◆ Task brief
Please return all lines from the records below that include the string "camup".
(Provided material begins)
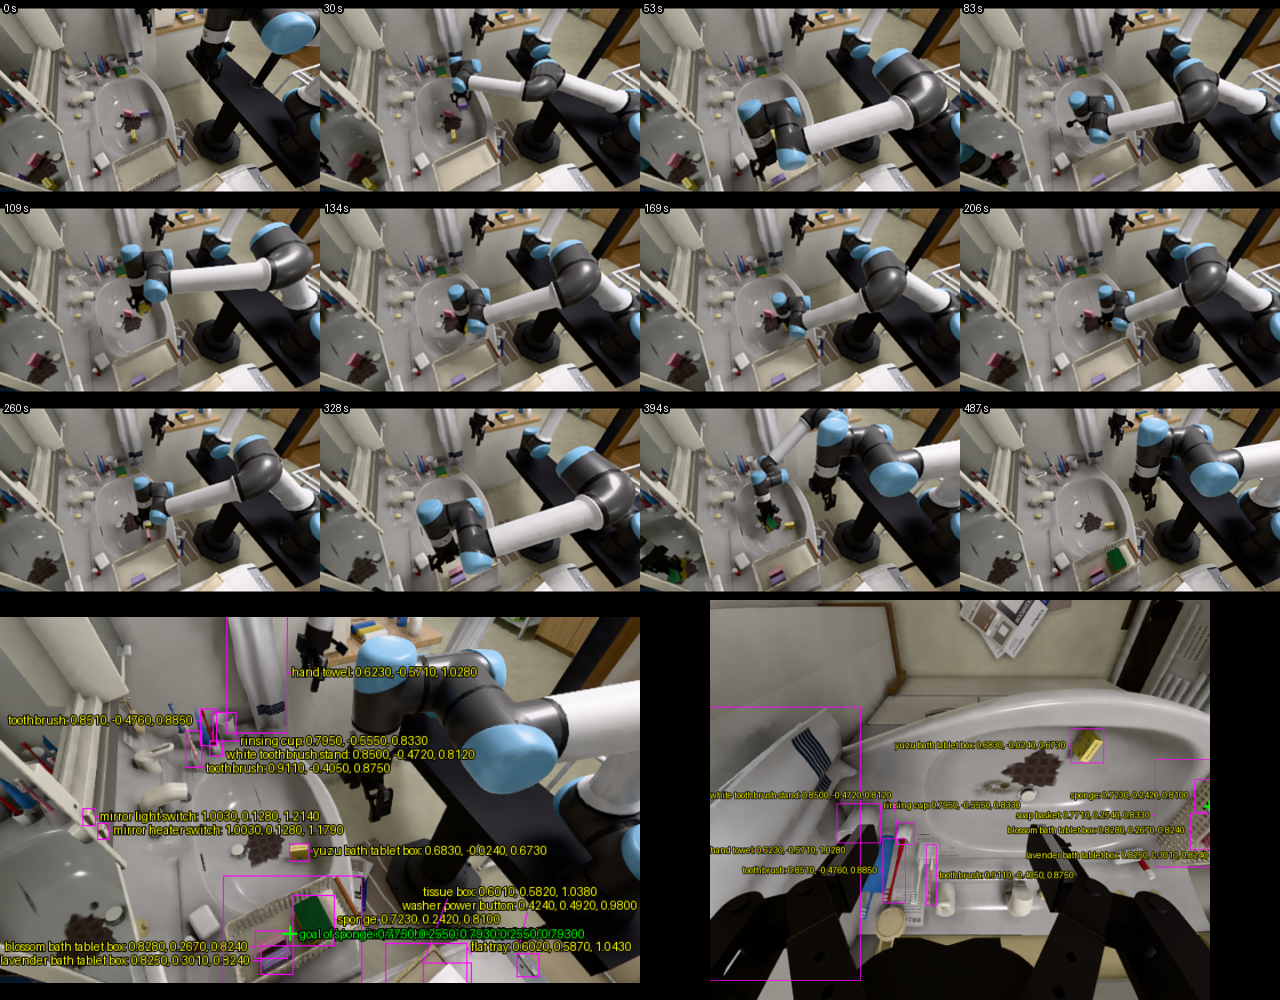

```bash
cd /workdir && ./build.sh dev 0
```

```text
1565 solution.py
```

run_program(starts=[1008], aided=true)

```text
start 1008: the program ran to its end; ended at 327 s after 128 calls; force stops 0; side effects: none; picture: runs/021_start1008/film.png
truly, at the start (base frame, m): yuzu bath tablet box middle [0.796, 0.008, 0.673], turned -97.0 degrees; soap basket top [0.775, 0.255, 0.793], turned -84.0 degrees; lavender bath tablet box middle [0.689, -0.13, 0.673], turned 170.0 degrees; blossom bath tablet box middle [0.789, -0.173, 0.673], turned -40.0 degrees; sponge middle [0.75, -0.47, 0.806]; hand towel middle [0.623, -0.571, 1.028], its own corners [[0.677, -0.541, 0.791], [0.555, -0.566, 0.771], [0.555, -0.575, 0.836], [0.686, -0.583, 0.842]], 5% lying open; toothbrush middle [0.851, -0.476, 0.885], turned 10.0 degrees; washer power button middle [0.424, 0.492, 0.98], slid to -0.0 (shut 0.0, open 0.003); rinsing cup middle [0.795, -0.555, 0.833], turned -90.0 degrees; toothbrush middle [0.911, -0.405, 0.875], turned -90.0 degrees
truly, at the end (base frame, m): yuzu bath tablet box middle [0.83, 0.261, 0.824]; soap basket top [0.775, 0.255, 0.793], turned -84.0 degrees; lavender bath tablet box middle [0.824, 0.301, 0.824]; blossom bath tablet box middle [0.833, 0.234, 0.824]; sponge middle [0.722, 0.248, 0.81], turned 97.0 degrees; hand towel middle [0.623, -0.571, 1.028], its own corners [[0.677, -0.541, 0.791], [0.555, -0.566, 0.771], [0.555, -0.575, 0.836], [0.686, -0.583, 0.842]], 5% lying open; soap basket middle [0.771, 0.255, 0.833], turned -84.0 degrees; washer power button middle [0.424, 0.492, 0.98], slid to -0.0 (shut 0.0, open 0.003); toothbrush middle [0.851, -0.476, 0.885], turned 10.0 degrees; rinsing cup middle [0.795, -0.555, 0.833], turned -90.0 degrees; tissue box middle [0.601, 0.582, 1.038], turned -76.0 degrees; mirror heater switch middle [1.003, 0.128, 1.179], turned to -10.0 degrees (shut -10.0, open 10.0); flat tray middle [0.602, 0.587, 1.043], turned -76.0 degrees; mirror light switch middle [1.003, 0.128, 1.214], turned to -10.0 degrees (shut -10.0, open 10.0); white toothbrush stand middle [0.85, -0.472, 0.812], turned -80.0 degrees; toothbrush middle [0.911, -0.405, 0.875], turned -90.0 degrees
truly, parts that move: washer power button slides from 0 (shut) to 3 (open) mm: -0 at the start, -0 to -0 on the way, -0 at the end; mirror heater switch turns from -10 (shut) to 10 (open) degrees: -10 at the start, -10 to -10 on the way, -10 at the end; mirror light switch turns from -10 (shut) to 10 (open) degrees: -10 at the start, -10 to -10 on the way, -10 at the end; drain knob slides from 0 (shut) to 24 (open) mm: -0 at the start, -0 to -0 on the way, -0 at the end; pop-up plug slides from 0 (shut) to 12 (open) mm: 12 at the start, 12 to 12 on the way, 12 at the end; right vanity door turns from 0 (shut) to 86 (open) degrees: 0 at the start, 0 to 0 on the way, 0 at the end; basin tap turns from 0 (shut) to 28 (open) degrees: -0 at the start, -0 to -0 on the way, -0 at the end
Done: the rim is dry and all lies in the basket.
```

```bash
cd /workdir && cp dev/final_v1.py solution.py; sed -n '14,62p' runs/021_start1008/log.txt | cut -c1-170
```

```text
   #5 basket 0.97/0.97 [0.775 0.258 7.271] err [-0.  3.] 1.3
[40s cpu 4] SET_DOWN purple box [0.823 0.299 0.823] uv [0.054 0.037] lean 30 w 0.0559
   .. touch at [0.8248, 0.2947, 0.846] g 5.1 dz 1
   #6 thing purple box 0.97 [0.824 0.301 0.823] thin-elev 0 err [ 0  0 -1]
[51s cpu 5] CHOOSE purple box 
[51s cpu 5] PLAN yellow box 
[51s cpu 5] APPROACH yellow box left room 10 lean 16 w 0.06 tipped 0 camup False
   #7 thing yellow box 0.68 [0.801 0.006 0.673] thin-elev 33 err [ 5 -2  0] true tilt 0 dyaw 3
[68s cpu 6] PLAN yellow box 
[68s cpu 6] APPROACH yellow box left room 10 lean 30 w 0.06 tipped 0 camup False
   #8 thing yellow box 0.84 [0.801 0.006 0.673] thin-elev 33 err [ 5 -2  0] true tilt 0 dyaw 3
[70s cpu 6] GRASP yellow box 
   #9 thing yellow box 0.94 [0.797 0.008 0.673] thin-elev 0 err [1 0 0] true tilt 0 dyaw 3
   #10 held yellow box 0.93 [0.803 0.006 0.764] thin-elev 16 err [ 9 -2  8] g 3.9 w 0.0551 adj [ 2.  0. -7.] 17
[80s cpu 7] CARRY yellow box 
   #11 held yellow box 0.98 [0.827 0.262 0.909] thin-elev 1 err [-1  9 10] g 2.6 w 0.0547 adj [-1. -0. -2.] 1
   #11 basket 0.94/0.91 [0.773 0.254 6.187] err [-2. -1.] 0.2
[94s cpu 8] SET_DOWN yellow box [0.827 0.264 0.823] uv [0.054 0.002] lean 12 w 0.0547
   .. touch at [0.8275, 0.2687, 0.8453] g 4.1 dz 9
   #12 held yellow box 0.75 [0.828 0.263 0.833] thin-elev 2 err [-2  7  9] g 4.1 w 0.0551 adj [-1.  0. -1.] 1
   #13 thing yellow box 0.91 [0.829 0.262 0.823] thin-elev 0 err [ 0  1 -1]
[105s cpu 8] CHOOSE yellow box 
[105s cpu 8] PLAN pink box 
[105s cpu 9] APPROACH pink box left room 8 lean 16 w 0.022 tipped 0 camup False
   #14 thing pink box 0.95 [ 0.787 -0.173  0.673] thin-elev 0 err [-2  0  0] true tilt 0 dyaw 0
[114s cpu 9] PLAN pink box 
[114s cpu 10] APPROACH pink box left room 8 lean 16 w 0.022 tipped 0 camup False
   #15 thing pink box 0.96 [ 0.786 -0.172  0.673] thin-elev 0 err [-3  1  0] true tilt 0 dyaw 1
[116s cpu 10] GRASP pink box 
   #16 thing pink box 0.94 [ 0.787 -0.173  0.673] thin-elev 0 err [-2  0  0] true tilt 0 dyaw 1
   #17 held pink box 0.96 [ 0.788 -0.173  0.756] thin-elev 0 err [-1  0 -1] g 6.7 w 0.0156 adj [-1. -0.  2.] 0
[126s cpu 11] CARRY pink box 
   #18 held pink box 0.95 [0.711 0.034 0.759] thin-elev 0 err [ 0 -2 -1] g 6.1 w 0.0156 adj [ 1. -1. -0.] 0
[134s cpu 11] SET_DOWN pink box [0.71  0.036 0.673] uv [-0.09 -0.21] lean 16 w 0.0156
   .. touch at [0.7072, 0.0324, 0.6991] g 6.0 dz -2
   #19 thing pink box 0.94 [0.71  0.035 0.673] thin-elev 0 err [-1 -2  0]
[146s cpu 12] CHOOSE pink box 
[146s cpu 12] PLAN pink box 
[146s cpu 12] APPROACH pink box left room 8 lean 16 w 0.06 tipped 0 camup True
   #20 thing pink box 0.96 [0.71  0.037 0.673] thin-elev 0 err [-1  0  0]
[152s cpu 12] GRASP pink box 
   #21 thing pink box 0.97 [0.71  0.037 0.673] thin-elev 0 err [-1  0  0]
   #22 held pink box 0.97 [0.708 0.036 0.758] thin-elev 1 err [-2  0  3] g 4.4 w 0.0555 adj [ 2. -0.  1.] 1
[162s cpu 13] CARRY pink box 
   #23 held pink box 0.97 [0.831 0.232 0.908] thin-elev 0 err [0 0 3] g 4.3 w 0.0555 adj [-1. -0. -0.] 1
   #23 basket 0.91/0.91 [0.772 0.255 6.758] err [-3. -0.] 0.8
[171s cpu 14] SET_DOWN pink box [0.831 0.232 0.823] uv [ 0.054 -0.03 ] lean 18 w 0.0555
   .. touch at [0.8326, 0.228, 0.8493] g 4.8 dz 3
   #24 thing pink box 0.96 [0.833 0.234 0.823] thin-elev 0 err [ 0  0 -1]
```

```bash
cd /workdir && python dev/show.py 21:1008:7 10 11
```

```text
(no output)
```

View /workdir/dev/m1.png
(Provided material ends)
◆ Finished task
[51s cpu 5] APPROACH yellow box left room 10 lean 16 w 0.06 tipped 0 camup False
[68s cpu 6] APPROACH yellow box left room 10 lean 30 w 0.06 tipped 0 camup False
[105s cpu 9] APPROACH pink box left room 8 lean 16 w 0.022 tipped 0 camup False
[114s cpu 10] APPROACH pink box left room 8 lean 16 w 0.022 tipped 0 camup False
[146s cpu 12] APPROACH pink box left room 8 lean 16 w 0.06 tipped 0 camup True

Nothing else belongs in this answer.